Here are a four examples, Kelly (and anybody else still interested in the original purpose of the thread):

1) Professor gives good student lower grades because the student has a different philosophy from the professor. The student smiles at the professor in class to avoid confrontation. The student is sanctioning the professor and his actions by not judging and acting on that judgment by at least withdrawing good will. (If the student is in a class that is absolutely necessary for getting his degree, then it would not be sanction of the victim to remain in the class.)

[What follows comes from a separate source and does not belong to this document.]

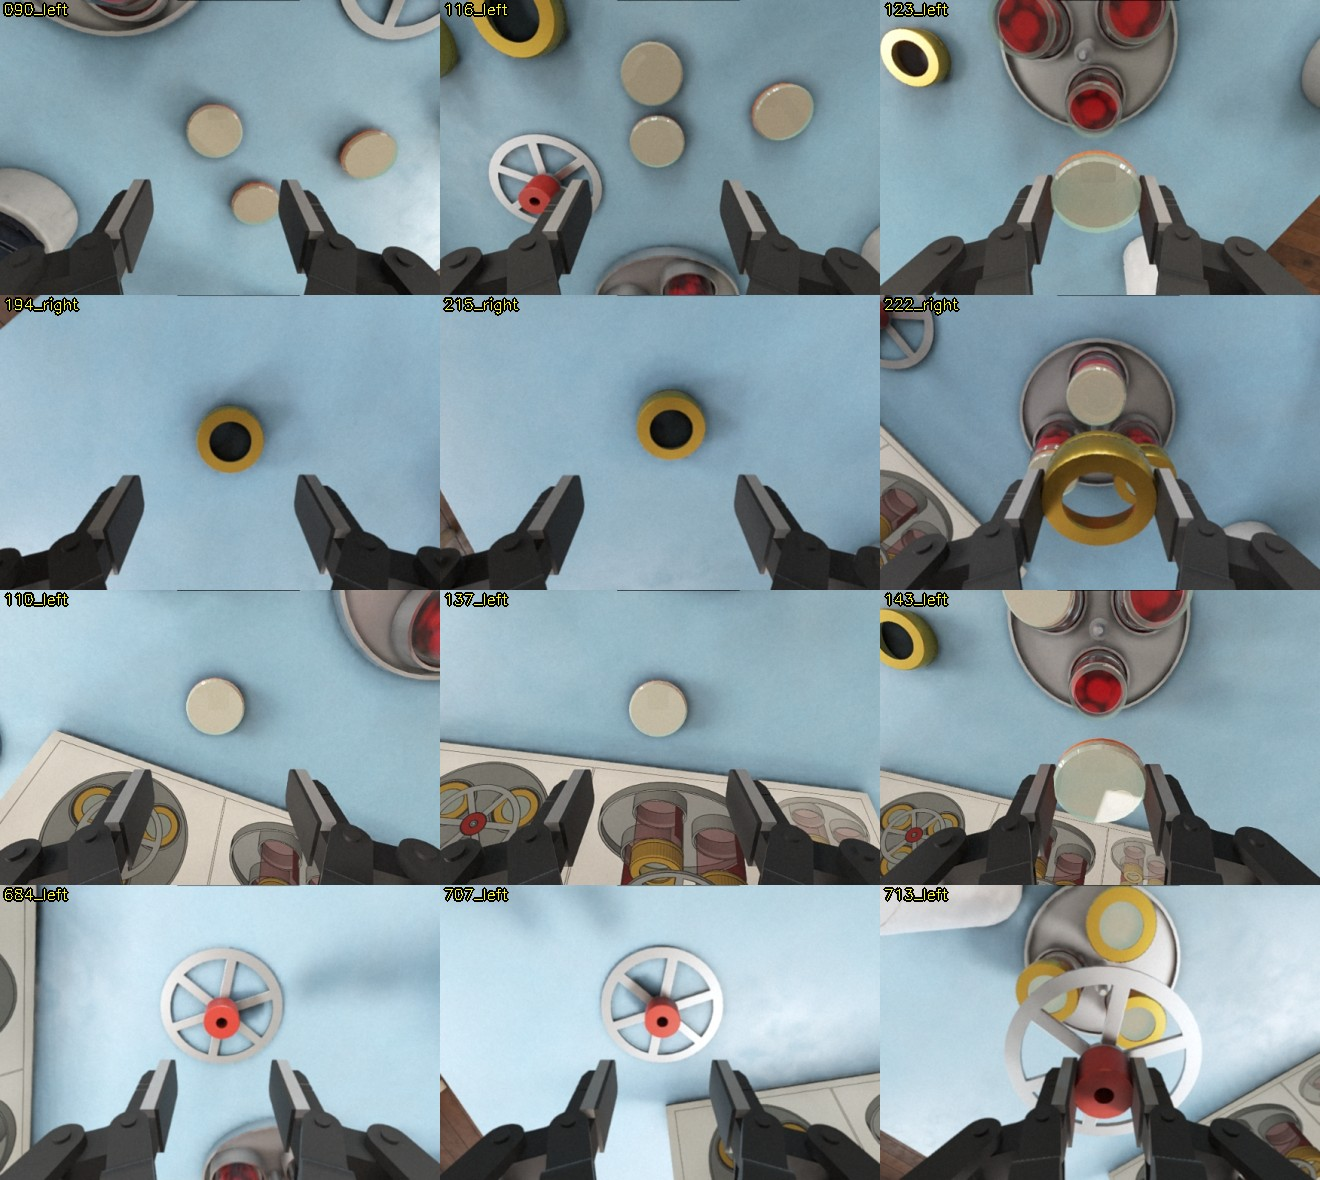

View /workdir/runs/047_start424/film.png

2) Neighbor continually lets dog run out of yard to your house to be fed and remain for days. You don't really like the dog and it is an inconvenience, but you feed and take care of it and feel put upon. You are sanctioning the irresponsible behavior of the neighbor and making a martyr of yourself because you don't judge him for what he is: a wart-faced buffoon couch potato. (in any particular situation, he may or may not have warts)

3) Someone is condescending to you in conversation and makes jocular putdowns (implicit or explicit) about you because you are a woman "doing a man's job" or "acting like a man." You never call the chauvinist on the carpet, and you simply stay quiet as he continues his bad behavior. You are sanctioning his actions because you don't judge them for what they are and act on them by telling him he's a big fat ugly putrid lisping opossum. ;-)

4) Male spouse continually tells female spouse that she is not worthy of him because she is staying home with kids and is therefore dependent upon him. She stays in marriage and allows him to say such things. She is giving his statements (and him) sanction. She should leave and give him, as well as herself, justice.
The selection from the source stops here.